Even with the caveat in parentheses, this is quite misleading. For example, the following line is some text, with no specified encoding:

> hello world

now, while its true this could be some exotic encoding, or maybe just random binary data, I wouldn't call it impossible to decipher. More accurate, would be "impossible to decipher with 100% certainty". Same issue exists with Protocol Buffers, or any format that is not self-describing. The data is not a black box, its just annoying to deal with.

2 comments

Right. Impossible might have been an exaggeration, I will fix that. The point is that if you're reading a file with the text "hello world", you can only make out the characters because you know the encoding. Given two completely different encodings that map the same hex values in the message it would be impossible to determine which is the correct string. There is no such thing as plain text.
> Given two completely different encodings that map the same hex values in the message it would be impossible to determine which is the correct string.

Sorry, but I don't agree with this either. You can, as a human being (or smart enough AI), look at the result in both encodings, and make an educated guess as to which is correct. If they are wholly different as you say, then one should be gibberish, and one should map to some dictionary.

What you are feeling is called cognitive dissonance. You have the idea of text so hammered into your mind, that when you realize it's merely a convention that makes it readable in practice without needing to know the encoding, you cannot even concede, despite this being an obvious truth. This phenomenon is called "un*x braindamage".

More or less all possible interpretations of what this person said are correct. But UN*X braindamage also comes with dunning-kruger due to the fact that you've memorized so many factoids after many years and think someone doesn't know what they're talking about when they get them wrong despite their overall idea being correct.

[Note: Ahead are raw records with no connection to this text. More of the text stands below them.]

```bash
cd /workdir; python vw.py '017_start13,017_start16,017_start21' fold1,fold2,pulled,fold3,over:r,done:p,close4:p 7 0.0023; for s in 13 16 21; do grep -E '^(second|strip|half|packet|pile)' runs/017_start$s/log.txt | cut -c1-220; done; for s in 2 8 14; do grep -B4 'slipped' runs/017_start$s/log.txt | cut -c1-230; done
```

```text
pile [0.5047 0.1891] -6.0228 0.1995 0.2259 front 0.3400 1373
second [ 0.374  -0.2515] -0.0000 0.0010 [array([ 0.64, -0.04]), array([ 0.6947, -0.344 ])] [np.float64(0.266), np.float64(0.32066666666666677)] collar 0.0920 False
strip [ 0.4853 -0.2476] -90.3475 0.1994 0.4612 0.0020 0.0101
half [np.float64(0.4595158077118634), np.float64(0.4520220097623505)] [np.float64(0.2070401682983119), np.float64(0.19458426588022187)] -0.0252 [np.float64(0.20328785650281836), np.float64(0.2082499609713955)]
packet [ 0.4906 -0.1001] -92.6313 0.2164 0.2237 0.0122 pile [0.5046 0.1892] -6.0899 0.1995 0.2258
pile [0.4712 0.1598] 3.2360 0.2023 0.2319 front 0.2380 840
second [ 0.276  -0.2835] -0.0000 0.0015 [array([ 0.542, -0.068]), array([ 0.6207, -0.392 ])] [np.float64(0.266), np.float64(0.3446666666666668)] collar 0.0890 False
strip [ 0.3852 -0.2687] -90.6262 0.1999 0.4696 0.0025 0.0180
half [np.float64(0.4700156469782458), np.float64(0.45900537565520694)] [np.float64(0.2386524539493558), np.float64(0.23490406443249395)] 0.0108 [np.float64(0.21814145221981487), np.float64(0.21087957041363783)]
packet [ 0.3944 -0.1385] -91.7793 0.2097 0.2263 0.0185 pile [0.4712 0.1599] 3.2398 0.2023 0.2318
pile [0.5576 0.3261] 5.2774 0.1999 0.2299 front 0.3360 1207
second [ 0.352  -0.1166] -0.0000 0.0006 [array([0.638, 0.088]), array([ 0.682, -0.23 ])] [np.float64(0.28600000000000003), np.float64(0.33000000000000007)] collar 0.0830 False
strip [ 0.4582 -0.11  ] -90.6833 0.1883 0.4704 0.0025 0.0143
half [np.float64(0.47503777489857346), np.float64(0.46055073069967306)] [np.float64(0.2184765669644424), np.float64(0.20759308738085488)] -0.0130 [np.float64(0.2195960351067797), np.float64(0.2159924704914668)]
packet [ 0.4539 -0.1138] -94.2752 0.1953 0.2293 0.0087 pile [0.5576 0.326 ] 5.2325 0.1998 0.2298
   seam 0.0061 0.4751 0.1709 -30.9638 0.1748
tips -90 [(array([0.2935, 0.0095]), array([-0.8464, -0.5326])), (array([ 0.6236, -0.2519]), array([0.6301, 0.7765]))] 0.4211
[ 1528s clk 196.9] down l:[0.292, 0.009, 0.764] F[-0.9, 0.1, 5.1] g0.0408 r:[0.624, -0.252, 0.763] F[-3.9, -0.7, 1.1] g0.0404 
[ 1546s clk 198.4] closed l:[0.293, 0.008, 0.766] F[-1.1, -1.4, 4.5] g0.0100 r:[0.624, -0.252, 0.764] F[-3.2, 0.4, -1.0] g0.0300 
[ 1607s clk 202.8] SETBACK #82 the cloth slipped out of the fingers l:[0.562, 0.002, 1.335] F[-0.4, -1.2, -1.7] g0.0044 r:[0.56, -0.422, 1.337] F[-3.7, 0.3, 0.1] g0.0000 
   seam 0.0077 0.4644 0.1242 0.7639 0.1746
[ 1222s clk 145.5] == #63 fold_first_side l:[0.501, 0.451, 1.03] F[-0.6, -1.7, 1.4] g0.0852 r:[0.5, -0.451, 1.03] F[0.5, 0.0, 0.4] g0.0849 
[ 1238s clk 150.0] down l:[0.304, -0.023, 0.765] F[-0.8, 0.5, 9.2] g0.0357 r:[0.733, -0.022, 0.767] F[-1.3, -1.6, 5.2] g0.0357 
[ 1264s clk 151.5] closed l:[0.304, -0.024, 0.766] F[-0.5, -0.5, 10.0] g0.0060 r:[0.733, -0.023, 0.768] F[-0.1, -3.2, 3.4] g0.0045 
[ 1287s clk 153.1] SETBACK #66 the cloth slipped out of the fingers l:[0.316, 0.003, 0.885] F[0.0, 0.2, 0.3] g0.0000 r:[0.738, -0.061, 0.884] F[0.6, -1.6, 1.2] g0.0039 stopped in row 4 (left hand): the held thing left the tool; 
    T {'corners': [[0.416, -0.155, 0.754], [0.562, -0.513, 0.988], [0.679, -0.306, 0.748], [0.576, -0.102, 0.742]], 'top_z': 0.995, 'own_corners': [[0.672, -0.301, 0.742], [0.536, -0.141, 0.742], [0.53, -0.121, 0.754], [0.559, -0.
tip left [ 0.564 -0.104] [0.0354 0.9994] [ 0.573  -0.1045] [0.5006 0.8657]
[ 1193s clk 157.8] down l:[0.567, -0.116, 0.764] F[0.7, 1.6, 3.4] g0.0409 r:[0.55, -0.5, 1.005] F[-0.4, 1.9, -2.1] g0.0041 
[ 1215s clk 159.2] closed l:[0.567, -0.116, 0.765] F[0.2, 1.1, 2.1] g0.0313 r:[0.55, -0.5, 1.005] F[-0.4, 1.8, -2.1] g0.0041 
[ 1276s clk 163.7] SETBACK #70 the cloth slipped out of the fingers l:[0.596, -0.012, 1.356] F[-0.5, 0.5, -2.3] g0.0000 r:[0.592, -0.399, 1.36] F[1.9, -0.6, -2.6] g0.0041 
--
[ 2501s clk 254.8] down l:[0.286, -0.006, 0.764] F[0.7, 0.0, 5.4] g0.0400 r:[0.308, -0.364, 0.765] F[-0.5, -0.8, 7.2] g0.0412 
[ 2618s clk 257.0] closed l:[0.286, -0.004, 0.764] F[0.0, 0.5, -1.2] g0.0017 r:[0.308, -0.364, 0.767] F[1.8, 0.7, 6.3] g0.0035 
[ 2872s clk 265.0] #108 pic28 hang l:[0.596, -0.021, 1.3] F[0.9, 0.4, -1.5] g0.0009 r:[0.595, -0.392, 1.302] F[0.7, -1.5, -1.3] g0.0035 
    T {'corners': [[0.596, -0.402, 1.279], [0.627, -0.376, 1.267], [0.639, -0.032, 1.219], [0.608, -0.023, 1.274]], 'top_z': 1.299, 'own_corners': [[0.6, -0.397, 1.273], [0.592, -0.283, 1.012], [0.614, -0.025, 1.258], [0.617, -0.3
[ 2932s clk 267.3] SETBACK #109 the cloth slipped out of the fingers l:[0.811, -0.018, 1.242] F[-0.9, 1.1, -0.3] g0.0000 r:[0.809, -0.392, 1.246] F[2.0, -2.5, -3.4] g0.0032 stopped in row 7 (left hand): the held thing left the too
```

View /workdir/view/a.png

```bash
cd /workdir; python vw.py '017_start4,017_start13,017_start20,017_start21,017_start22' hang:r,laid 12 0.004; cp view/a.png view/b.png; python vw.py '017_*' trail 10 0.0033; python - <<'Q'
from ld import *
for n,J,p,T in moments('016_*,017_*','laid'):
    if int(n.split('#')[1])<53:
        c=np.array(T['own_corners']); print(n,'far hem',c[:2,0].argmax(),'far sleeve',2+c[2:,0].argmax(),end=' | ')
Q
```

The only reason it's easy to decode (as in, by a casual, not requiring information theoretic techniques or something like file(1)), is because almost all popular character encodings have went far out of their way to map the first 128 bytes to ASCII. This idea that text is the common medium / lowest common denominator is a misconception and why UN*X is buggy and half working. Just because it appears easy to read in common tools doesn't mean you have a correct semantic understanding of it. Text is also inefficient and leads to escaping problems whereby it becomes unreadable again.
I have no idea what you mean by "this idea that test is the common medium/ lowest common denominator", nor what these "escaping problems" are (I have to escape ASCII codes 0x00 through 0x1f, I guess, but it's unclear to me why that makes the result unreadable, especially since I hardly ever have to escape anything but \n and maybe \t. And the claim that "UN*X is buggy and half working" is just bizarre.
The UN*X mantra is that text is the common medium and data should be transferred as plain text, as opposed to any other way of encoding data structures like binary.

Escaping problems as in, you embed data structures into text via JSON or XML, and have to write \uXXXX and \" etc, making it unreadable once again.

No, the claim that UN*X is stable is bizzare.